As I talk with people in academic philosophy now while I’m still in, but not quite, I just see the bits and pieces that contributed to my quarter-life crisis (provided I get to live to 98). What I see is truly not wanting to engage in anything demanding or impactful, anything that would be a difference that makes a difference. The diagnosis for that is “intellectual idleness” or “being lethargic”. I could also say “lazy” for the sake of simplicity, however, here I don’t mean to gesture at a completely parasitical live-style (although we have plenty of those who are fine with that way of living). I mean a kind of intellectual laziness only busy academics get to experience. The kind of lazy where you’re working seven days a week and yet, where’s your work?

The push-back I’d get here can involve having to explicitly compare standards of intellectual value, having to reply to someone saying “isn’t writing and editing your papers demanding work?”, or “some academics have a lot of impact”, and so on. My worry here is that most of the push-back entails trying very hard to virtue-signal to yourself as an academic to the point that you get too defensive to actually see what’s at stake. I’m not questioning that academic research takes up a lot of energy and I’m certain that academics are intelligent human beings. What you do with your energy and intelligence as an academic philosopher in 2022 is what I have serious doubts about.

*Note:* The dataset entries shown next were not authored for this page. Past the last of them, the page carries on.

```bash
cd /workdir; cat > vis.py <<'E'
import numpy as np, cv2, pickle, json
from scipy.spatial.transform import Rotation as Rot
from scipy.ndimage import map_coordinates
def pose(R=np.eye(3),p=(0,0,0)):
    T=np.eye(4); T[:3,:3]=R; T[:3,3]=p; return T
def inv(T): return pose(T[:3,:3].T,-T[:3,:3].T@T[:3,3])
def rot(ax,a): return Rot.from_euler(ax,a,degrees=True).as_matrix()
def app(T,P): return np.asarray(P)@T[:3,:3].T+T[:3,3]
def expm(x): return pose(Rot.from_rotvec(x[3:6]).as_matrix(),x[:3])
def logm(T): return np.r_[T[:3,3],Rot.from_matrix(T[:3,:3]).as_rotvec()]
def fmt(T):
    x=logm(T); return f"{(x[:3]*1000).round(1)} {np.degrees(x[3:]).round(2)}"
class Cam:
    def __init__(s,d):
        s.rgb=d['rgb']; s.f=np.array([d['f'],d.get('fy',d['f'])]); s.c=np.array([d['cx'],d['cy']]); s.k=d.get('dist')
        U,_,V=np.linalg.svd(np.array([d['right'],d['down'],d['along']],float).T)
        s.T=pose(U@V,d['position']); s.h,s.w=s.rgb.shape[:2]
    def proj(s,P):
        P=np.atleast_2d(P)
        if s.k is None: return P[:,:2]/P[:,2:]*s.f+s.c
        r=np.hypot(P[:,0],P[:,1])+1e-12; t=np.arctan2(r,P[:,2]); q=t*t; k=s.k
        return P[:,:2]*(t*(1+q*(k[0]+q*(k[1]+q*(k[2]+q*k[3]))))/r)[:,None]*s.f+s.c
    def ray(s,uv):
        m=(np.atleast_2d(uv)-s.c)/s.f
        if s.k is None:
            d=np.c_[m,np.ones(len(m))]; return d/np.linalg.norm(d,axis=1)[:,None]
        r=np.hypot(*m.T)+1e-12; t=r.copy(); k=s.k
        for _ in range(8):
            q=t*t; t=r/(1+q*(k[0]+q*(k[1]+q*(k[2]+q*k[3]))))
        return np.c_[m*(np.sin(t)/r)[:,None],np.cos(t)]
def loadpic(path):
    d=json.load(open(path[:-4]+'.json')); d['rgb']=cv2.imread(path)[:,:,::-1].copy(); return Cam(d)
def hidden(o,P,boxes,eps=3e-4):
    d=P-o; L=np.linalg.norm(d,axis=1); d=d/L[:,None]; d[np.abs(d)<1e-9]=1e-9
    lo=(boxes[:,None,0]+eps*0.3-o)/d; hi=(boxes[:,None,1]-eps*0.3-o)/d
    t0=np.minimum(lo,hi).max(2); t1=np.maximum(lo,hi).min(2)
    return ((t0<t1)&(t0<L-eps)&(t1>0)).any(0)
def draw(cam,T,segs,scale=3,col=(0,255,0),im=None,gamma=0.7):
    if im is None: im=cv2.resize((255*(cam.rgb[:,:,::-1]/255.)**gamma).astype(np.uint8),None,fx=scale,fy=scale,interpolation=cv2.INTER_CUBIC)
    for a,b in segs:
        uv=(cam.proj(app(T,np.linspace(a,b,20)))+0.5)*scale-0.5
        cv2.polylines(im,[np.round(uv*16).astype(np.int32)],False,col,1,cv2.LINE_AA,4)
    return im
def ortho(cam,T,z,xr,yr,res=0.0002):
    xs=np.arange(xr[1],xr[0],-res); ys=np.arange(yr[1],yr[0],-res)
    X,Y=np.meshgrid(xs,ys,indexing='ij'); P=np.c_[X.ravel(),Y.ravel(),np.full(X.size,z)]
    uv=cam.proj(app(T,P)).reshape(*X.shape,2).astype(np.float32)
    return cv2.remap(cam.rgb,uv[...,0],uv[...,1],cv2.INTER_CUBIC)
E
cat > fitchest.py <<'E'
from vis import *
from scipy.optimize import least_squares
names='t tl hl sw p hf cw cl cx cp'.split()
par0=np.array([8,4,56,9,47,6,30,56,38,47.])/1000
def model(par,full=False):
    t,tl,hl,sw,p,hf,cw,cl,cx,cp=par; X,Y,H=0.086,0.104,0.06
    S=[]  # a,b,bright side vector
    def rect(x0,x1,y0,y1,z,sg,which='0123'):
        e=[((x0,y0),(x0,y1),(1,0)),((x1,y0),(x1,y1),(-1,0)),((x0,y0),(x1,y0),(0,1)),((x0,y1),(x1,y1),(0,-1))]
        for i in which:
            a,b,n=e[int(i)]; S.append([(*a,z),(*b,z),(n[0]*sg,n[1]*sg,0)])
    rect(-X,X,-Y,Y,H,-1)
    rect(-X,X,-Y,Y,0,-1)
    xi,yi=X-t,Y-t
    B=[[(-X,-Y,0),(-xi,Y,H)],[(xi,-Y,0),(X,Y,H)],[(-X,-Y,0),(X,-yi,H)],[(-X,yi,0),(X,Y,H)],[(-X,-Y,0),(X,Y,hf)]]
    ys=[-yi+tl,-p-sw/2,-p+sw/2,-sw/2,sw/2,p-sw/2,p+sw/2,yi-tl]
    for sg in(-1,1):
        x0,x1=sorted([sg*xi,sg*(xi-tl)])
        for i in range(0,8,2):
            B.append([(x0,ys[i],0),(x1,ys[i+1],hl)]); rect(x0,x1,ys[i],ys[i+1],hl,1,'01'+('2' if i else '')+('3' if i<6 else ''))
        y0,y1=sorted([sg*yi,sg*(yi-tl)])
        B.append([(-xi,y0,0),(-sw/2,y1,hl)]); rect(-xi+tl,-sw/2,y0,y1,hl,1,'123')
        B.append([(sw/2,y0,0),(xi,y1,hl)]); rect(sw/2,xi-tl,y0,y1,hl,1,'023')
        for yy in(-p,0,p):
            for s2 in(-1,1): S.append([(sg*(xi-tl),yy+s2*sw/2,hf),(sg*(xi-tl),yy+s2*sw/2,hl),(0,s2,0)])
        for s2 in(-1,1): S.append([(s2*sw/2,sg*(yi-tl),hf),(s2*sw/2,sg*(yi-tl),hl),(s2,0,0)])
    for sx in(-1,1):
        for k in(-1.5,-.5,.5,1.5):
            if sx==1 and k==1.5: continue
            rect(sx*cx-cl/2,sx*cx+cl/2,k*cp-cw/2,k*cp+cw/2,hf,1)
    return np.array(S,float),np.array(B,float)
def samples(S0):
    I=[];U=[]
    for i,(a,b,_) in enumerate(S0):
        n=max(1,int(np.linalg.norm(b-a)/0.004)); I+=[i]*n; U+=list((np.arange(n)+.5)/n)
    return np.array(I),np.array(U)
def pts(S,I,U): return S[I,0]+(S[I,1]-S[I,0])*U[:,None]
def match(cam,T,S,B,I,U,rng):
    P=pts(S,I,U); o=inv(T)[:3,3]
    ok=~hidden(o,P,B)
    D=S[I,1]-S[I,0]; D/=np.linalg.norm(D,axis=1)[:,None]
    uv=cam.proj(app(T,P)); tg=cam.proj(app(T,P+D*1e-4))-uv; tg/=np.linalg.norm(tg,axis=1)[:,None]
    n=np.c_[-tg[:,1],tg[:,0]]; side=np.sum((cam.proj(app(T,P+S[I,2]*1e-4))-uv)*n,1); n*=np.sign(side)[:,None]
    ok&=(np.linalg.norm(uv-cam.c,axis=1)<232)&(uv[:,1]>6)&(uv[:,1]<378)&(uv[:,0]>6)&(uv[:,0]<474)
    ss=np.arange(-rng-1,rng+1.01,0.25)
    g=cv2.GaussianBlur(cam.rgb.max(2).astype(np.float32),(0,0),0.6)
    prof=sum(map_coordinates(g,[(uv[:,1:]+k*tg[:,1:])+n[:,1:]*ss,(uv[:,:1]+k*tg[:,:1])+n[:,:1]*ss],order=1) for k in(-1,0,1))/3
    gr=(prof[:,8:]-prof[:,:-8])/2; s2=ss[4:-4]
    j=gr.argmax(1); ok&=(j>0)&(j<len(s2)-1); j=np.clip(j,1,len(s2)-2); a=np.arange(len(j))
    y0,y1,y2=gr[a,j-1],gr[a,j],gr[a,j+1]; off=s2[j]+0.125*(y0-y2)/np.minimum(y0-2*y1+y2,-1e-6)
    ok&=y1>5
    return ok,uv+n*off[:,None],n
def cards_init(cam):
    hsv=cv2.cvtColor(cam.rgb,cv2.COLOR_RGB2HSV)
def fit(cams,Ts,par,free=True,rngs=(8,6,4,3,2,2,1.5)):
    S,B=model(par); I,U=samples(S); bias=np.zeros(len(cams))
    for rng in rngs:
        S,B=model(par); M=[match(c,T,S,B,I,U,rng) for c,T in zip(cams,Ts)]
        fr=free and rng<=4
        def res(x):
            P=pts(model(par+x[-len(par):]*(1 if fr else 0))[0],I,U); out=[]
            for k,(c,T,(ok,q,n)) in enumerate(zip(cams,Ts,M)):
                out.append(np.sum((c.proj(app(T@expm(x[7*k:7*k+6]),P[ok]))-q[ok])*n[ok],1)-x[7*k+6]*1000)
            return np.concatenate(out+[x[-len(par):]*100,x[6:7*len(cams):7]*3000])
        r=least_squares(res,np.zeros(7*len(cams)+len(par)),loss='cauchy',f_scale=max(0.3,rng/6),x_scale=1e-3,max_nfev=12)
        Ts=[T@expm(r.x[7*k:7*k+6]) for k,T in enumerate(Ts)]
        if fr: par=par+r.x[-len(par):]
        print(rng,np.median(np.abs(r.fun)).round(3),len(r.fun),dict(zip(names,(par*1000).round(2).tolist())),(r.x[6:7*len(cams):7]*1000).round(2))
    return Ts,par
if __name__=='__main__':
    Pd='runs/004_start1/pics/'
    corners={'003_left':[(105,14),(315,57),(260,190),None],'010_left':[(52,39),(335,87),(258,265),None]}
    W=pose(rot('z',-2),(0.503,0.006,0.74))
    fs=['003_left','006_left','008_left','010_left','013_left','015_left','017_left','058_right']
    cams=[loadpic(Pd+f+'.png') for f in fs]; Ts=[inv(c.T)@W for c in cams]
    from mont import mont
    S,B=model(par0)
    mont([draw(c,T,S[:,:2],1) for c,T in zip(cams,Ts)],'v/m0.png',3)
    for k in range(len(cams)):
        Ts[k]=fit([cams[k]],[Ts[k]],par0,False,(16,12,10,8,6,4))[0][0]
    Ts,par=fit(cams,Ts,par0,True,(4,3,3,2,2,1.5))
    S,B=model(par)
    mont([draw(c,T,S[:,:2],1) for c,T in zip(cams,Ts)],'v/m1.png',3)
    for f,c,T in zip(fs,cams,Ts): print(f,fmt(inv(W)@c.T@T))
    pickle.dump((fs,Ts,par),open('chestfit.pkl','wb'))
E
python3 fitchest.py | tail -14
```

Philosophy was not always like that; and not every single academic philosopher or group is like that today either. Moreover, I don’t think academic philosophy should cease to exist. I do have a prediction, though, about the future and most likely, the end of academic philosophy as we’ve known in for some time now. I predict that at some point in the not-so-distant future there will be three clusters: the first will involve social and political issues; the second will work on formal and mathematically heavy research projects; the third will be naturalized philosophy and cognitive science, with strong connections to AI research too. These three clusters won’t need to be under the “philosophy umbrella” which gives hope that even if the field is no longer one unified area, the intellectually curious will still find places to satisfy their brainy needs.